Australia’s central bank said for a second month it could ease policy at future meetings after keeping interest rates unchanged at a record low as the economy grapples with tumbling commodity prices.
The overnight cash target was held at 2.25 percent, Reserve Bank of Australia Governor Glenn Stevens said in a statement Tuesday following a board meeting in Sydney. The decision wrong-footed markets and was predicted by 17 of 30 economists surveyed.
Stevens is keeping his remaining policy powder dry as the central bank waits for data that will indicate how much of a boost its February rate cut has given the economy. By holding off on further easing, he’s avoiding encouraging a rampant Sydney property market.

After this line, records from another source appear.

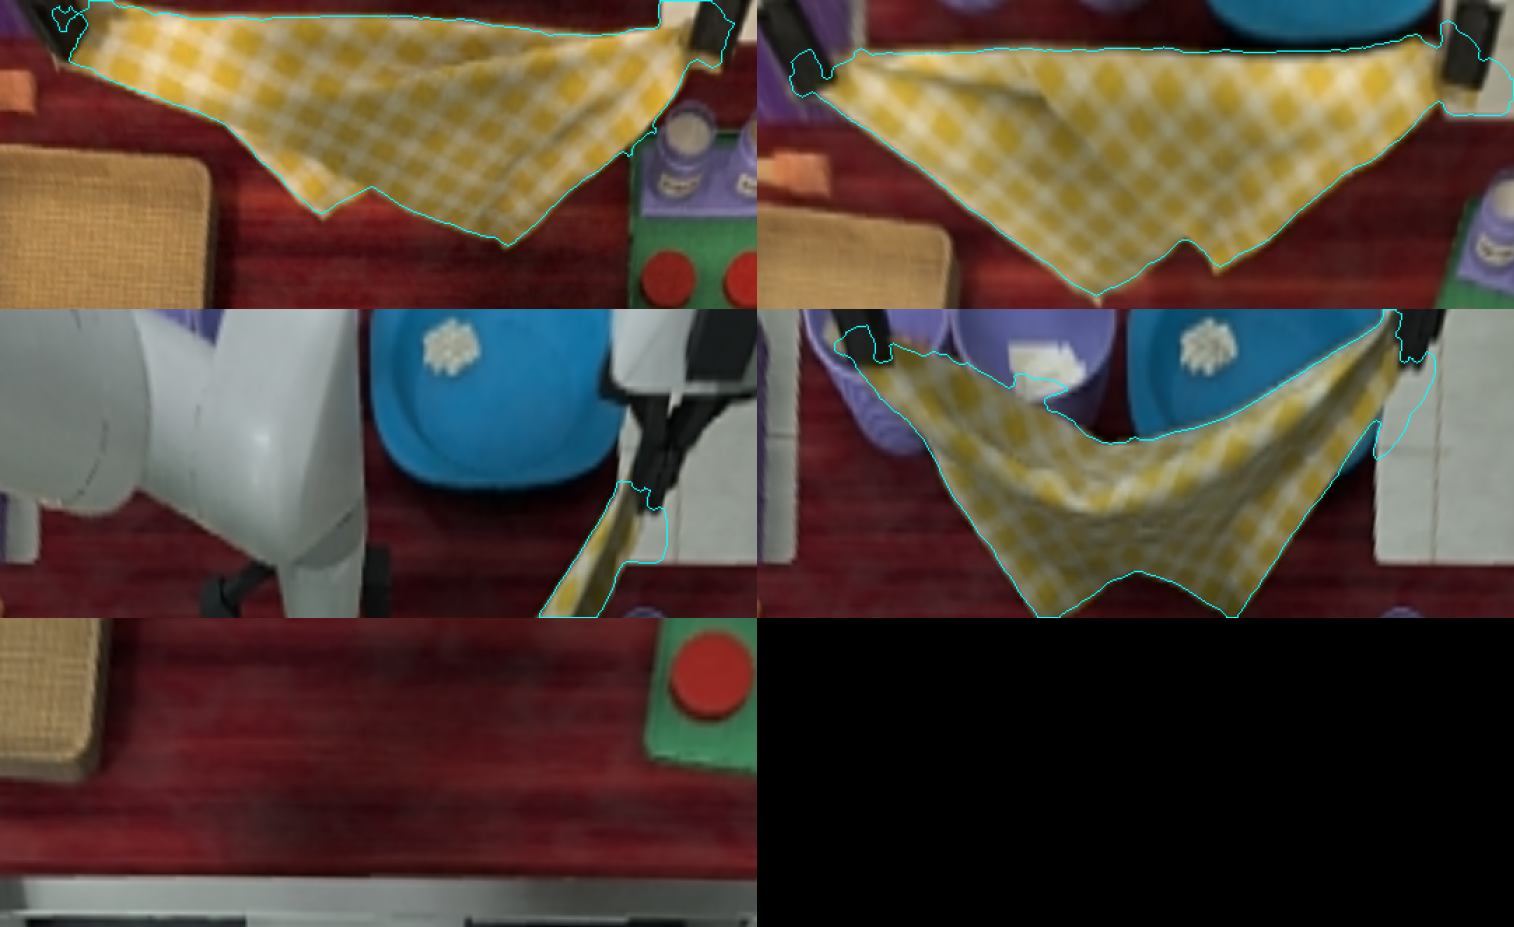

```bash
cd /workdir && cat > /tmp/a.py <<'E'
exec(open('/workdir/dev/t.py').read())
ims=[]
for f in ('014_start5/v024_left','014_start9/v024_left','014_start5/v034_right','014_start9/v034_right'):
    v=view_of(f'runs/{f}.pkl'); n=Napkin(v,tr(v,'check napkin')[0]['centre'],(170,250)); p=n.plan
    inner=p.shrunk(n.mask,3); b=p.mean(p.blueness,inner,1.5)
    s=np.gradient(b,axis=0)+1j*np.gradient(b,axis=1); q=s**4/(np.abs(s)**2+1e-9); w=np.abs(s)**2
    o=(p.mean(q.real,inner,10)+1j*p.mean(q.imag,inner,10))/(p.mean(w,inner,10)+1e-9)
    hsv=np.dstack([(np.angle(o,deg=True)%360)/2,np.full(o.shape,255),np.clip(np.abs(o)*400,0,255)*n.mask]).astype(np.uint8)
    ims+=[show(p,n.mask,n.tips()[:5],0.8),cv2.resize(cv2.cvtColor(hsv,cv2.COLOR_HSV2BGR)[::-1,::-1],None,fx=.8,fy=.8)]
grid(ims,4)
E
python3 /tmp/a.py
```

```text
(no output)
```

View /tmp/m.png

“The key development of lower iron ore, commodity prices will ultimately push them to deliver some more easing, most likely in May,” said Su-Lin Ong, head of Australian economic and fixed-income strategy at Royal Bank of Canada in Sydney. They are “waiting to see the impact of their most recent cut and probably wanting to stretch out their easing as much as they can given rates are down at historic lows.”
The Australian dollar rose immediately before the decision and was quoted at 77.03 U.S. cents at 3:39 p.m. in Sydney from 76.09 cents in the minutes before the announcement.
“Further easing of policy may be appropriate over the period ahead, in order to foster sustainable growth in demand and inflation consistent with the target,” Stevens said in the statement. “The board will continue to assess the case for such action at forthcoming meetings.”
Low rates have helped increase Sydney property prices by almost 40 percent from a trough in May 2012. Australian regulators are trying to slow growth in loans to investors, who have been driving the real estate market, and ensure lending standards don’t slip.
Tuesday’s decision is the first time in at least eight years that traders’ bets on the meeting outcome were wrong while the median forecast of economists was correct, according to data compiled by Bloomberg.
The Australian dollar has fallen from about 95 U.S. cents in the middle of last year, boosting the competitiveness of local industries. The RBA said in its statement that an even lower exchange rate “is likely needed to achieve balanced growth.”
Iron ore, which accounts for about A$1 in A$5 of Australia’s export income, plunged to a 10-year low last week. China, Australia’s biggest trading partner, lowered its economic growth target for 2015 to 7 percent and iron ore supply is increasing.
Ore with 62 percent content at Qingdao was at $47.08 a dry ton on Monday, unchanged from Thursday, according to Metal Bulletin Ltd. That’s the lowest level since 2005, based on daily and weekly data from Metal Bulletin and annual benchmarks compiled by Clarkson Plc, the world’s largest shipbroker.
While producers could curtail output to boost the metal’s price, the biggest -- Vale SA, Rio Tinto Group and BHP Billiton Ltd. -- are sticking to their guns to protect market share.
Australia is on track to record an economic expansion below its potential rate of 3 percent for six of the past seven years, the longest stretch since the nation’s last recession in 1991.
The central bank said growth in domestic demand is quite weak and the economy will likely operate with spare capacity for some time.
“The rate cut is on the way but we’re going to have to wait until May for it,” Daniel Blake, a Sydney-based strategist at Morgan Stanley, said in a phone interview. The RBA wanted to wait another month to give a “digestion period between rate cuts and time to assess the impact” of the last move, he said.